Core Themes and Content

  • The Path to Executive Order 9066: Davis traces the rapid breakdown of civil liberties following the December 7, 1941 attack on Pearl Harbor. The book examines how wartime panic, political pressure, and deeply ingrained West Coast anti-Japanese racism culminated in President Franklin D. Roosevelt signing Executive Order 9066, which authorized the military to bypass due process and strip Japanese Americans—the vast majority of whom were U.S. citizens—of their homes, businesses, and freedom.

  • Life in the Assembly Centers and Camps: The narrative vividly details the immediate logistical realities of the relocation, describing the initial movement to temporary "assembly centers" (often converted racetracks and fairgrounds) and their subsequent transfer to ten permanent, desolate relocation centers administered by the War Relocation Authority (WRA). Davis depicts the bleak daily life behind the barbed wire—communal mess halls, tarpaper barracks, extreme weather, and the psychological toll of being viewed as subversives.

  • The Paradox of Loyalty and War Service: A crucial focus of the book is the profound internal conflict faced by internees regarding patriotism and identity. Davis explores how, despite being imprisoned by their own government, thousands of young Japanese American men answered the call to serve in the armed forces, highlighting the legendary heroism of the segregated 100th Infantry Battalion and the 442nd Regimental Combat Team.

  • Post-War Reintegration and Visual Evidence: The text follows the gradual closing of the camps toward the end of the war, detailing the immense challenges former internees faced while attempting to pick up the pieces of their shattered lives and assimilate back into a hostile society. To anchor this history, the book incorporates evocative, archival photographic documentation from national archives, including the historic documentary photography of Dorothea Lange.

By examining the institutional failure of constitutional safeguards during periods of national hysteria, Behind Barbed Wireserves as a sobering cautionary tale about the fragility of democracy and a vital record of a dark chapter in the American experience.

 

Dorothea Lange (1895–1965) was a pioneering American documentary photographer and photojournalist whose empathetic, unflinching images profoundly shaped the visual legacy of the Great Depression and redefined the field of social documentary art.
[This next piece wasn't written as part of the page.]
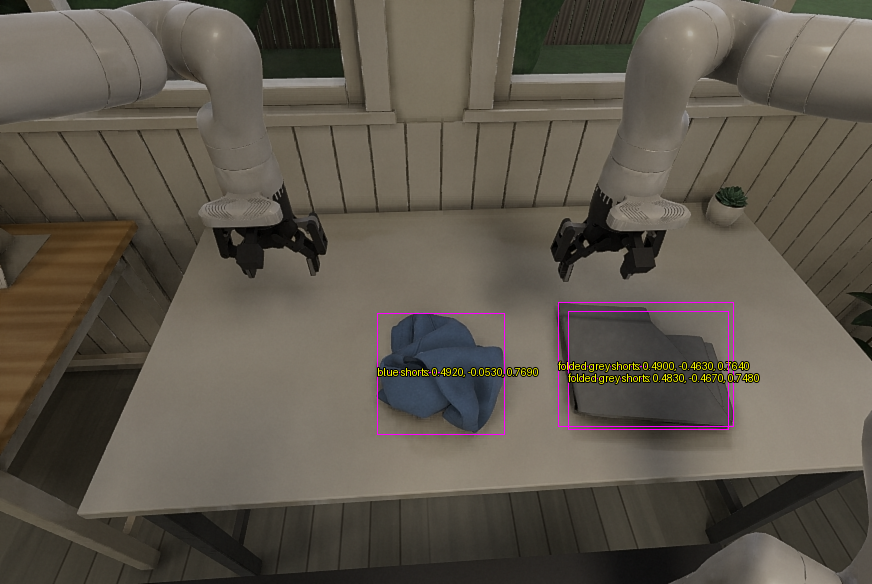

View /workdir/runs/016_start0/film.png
Born in Hoboken, New Jersey, Lange survived a childhood bout with polio that left her with a permanent limp—a physical vulnerability she later credited with forging her deep capacity to connect with people on the margins of society. After studying photography at Columbia University under Clarence H. White, she moved to San Francisco, where she ran a highly successful portrait studio catering to the city’s elite. However, as the economic devastation of the 1930s unfolded outside her door, she abandoned studio work to document the streets, catching the attention of the state-sponsored Farm Security Administration (FSA). Working alongside her husband, agricultural economist Paul Taylor, Lange traveled across the American West and South, capturing iconic, humanistic masterpieces like Migrant Mother that put a poignant face on the plight of displaced migrant workers and dust bowl refugees. Beyond her famous Depression-era work, she bravely documented the forced internment of Japanese-Americans during World War II and chronicled global communities for Life magazine, cementing her enduring legacy as a courageous visual activist who wielded her camera not merely as an artistic tool, but as a powerful instrument for social justice and institutional reform.